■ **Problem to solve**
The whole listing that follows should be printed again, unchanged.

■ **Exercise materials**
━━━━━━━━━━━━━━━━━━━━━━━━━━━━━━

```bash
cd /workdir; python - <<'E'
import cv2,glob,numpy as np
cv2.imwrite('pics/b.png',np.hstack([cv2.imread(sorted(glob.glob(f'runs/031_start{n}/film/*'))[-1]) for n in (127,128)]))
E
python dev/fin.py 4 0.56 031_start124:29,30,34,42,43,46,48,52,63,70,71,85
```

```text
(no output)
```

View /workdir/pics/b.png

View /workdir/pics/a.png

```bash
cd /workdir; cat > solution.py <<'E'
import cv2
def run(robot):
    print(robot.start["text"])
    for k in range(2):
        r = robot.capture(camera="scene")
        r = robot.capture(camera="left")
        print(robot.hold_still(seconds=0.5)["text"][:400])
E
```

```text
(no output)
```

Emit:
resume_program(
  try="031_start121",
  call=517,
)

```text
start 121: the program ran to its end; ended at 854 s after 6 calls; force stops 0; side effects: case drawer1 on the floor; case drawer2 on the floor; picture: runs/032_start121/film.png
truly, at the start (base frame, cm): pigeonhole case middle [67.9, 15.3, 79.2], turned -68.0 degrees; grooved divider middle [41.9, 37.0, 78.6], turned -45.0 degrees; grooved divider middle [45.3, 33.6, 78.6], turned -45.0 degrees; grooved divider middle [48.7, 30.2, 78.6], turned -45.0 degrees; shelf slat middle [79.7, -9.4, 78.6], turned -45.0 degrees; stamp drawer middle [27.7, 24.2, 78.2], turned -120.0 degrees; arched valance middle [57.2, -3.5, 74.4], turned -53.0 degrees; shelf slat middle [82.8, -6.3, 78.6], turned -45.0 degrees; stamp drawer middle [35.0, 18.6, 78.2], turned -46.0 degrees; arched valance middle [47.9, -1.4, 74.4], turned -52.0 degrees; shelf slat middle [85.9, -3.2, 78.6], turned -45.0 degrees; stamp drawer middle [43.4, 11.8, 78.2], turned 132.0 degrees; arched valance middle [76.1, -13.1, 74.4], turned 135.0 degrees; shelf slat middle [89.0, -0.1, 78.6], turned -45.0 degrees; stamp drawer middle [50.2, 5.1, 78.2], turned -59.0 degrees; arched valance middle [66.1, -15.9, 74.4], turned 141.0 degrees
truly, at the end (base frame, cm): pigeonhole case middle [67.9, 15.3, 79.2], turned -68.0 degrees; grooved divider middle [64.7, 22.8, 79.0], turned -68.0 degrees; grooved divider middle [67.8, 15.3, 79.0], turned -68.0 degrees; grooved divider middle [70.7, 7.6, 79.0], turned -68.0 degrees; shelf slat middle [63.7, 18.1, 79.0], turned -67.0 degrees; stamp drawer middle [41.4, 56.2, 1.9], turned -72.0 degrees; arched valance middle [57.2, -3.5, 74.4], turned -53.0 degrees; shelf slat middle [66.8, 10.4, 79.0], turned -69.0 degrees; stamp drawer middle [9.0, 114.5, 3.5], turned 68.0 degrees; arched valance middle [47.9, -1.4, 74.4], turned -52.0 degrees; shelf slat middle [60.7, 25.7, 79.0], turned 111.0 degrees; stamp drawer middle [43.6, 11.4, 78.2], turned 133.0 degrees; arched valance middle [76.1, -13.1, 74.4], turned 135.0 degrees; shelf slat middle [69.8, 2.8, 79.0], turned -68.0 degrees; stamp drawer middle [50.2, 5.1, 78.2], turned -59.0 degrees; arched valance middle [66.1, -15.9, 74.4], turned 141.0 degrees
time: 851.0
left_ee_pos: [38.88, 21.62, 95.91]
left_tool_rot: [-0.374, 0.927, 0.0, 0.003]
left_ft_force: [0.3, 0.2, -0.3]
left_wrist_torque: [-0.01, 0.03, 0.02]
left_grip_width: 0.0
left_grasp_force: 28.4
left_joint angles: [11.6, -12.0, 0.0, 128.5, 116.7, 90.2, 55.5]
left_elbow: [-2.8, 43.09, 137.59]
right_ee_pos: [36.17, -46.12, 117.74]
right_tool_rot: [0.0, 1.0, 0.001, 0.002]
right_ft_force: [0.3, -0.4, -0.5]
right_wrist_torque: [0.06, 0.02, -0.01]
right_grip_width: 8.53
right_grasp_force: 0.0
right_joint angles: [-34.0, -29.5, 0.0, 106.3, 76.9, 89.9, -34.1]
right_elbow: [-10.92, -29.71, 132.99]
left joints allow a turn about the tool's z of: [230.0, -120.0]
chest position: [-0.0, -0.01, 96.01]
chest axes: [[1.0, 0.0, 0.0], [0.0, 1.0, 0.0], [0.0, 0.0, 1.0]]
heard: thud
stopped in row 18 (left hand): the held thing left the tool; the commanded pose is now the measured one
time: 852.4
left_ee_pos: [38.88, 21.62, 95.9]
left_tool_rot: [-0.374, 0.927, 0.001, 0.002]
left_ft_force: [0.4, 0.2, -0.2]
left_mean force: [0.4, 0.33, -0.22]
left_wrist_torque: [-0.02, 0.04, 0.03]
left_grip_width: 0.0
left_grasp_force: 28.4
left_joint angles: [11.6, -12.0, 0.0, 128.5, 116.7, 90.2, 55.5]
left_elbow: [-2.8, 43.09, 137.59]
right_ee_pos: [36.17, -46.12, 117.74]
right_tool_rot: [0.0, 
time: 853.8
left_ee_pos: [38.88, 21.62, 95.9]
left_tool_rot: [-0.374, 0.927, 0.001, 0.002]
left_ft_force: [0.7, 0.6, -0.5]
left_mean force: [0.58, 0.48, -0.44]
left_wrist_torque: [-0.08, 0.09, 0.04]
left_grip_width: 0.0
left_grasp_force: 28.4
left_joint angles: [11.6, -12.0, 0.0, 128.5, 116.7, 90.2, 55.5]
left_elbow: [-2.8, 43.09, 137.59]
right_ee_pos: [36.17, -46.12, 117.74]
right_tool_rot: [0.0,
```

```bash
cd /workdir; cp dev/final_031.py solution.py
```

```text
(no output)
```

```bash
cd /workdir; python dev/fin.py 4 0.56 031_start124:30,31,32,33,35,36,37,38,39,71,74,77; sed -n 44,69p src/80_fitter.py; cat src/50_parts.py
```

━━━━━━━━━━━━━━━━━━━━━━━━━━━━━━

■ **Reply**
```bash
cd /workdir; python - <<'E'
import cv2,glob,numpy as np
cv2.imwrite('pics/b.png',np.hstack([cv2.imread(sorted(glob.glob(f'runs/031_start{n}/film/*'))[-1]) for n in (127,128)]))
E
python dev/fin.py 4 0.56 031_start124:29,30,34,42,43,46,48,52,63,70,71,85
```

```text
(no output)
```

View /workdir/pics/b.png

View /workdir/pics/a.png

```bash
cd /workdir; cat > solution.py <<'E'
import cv2
def run(robot):
    print(robot.start["text"])
    for k in range(2):
        r = robot.capture(camera="scene")
        r = robot.capture(camera="left")
        print(robot.hold_still(seconds=0.5)["text"][:400])
E
```

```text
(no output)
```

Emit:
resume_program(
  try="031_start121",
  call=517,
)

```text
start 121: the program ran to its end; ended at 854 s after 6 calls; force stops 0; side effects: case drawer1 on the floor; case drawer2 on the floor; picture: runs/032_start121/film.png
truly, at the start (base frame, cm): pigeonhole case middle [67.9, 15.3, 79.2], turned -68.0 degrees; grooved divider middle [41.9, 37.0, 78.6], turned -45.0 degrees; grooved divider middle [45.3, 33.6, 78.6], turned -45.0 degrees; grooved divider middle [48.7, 30.2, 78.6], turned -45.0 degrees; shelf slat middle [79.7, -9.4, 78.6], turned -45.0 degrees; stamp drawer middle [27.7, 24.2, 78.2], turned -120.0 degrees; arched valance middle [57.2, -3.5, 74.4], turned -53.0 degrees; shelf slat middle [82.8, -6.3, 78.6], turned -45.0 degrees; stamp drawer middle [35.0, 18.6, 78.2], turned -46.0 degrees; arched valance middle [47.9, -1.4, 74.4], turned -52.0 degrees; shelf slat middle [85.9, -3.2, 78.6], turned -45.0 degrees; stamp drawer middle [43.4, 11.8, 78.2], turned 132.0 degrees; arched valance middle [76.1, -13.1, 74.4], turned 135.0 degrees; shelf slat middle [89.0, -0.1, 78.6], turned -45.0 degrees; stamp drawer middle [50.2, 5.1, 78.2], turned -59.0 degrees; arched valance middle [66.1, -15.9, 74.4], turned 141.0 degrees
truly, at the end (base frame, cm): pigeonhole case middle [67.9, 15.3, 79.2], turned -68.0 degrees; grooved divider middle [64.7, 22.8, 79.0], turned -68.0 degrees; grooved divider middle [67.8, 15.3, 79.0], turned -68.0 degrees; grooved divider middle [70.7, 7.6, 79.0], turned -68.0 degrees; shelf slat middle [63.7, 18.1, 79.0], turned -67.0 degrees; stamp drawer middle [41.4, 56.2, 1.9], turned -72.0 degrees; arched valance middle [57.2, -3.5, 74.4], turned -53.0 degrees; shelf slat middle [66.8, 10.4, 79.0], turned -69.0 degrees; stamp drawer middle [9.0, 114.5, 3.5], turned 68.0 degrees; arched valance middle [47.9, -1.4, 74.4], turned -52.0 degrees; shelf slat middle [60.7, 25.7, 79.0], turned 111.0 degrees; stamp drawer middle [43.6, 11.4, 78.2], turned 133.0 degrees; arched valance middle [76.1, -13.1, 74.4], turned 135.0 degrees; shelf slat middle [69.8, 2.8, 79.0], turned -68.0 degrees; stamp drawer middle [50.2, 5.1, 78.2], turned -59.0 degrees; arched valance middle [66.1, -15.9, 74.4], turned 141.0 degrees
time: 851.0
left_ee_pos: [38.88, 21.62, 95.91]
left_tool_rot: [-0.374, 0.927, 0.0, 0.003]
left_ft_force: [0.3, 0.2, -0.3]
left_wrist_torque: [-0.01, 0.03, 0.02]
left_grip_width: 0.0
left_grasp_force: 28.4
left_joint angles: [11.6, -12.0, 0.0, 128.5, 116.7, 90.2, 55.5]
left_elbow: [-2.8, 43.09, 137.59]
right_ee_pos: [36.17, -46.12, 117.74]
right_tool_rot: [0.0, 1.0, 0.001, 0.002]
right_ft_force: [0.3, -0.4, -0.5]
right_wrist_torque: [0.06, 0.02, -0.01]
right_grip_width: 8.53
right_grasp_force: 0.0
right_joint angles: [-34.0, -29.5, 0.0, 106.3, 76.9, 89.9, -34.1]
right_elbow: [-10.92, -29.71, 132.99]
left joints allow a turn about the tool's z of: [230.0, -120.0]
chest position: [-0.0, -0.01, 96.01]
chest axes: [[1.0, 0.0, 0.0], [0.0, 1.0, 0.0], [0.0, 0.0, 1.0]]
heard: thud
stopped in row 18 (left hand): the held thing left the tool; the commanded pose is now the measured one
time: 852.4
left_ee_pos: [38.88, 21.62, 95.9]
left_tool_rot: [-0.374, 0.927, 0.001, 0.002]
left_ft_force: [0.4, 0.2, -0.2]
left_mean force: [0.4, 0.33, -0.22]
left_wrist_torque: [-0.02, 0.04, 0.03]
left_grip_width: 0.0
left_grasp_force: 28.4
left_joint angles: [11.6, -12.0, 0.0, 128.5, 116.7, 90.2, 55.5]
left_elbow: [-2.8, 43.09, 137.59]
right_ee_pos: [36.17, -46.12, 117.74]
right_tool_rot: [0.0, 
time: 853.8
left_ee_pos: [38.88, 21.62, 95.9]
left_tool_rot: [-0.374, 0.927, 0.001, 0.002]
left_ft_force: [0.7, 0.6, -0.5]
left_mean force: [0.58, 0.48, -0.44]
left_wrist_torque: [-0.08, 0.09, 0.04]
left_grip_width: 0.0
left_grasp_force: 28.4
left_joint angles: [11.6, -12.0, 0.0, 128.5, 116.7, 90.2, 55.5]
left_elbow: [-2.8, 43.09, 137.59]
right_ee_pos: [36.17, -46.12, 117.74]
right_tool_rot: [0.0,
```

```bash
cd /workdir; cp dev/final_031.py solution.py
```

```text
(no output)
```

```bash
cd /workdir; python dev/fin.py 4 0.56 031_start124:30,31,32,33,35,36,37,38,39,71,74,77; sed -n 44,69p src/80_fitter.py; cat src/50_parts.py
```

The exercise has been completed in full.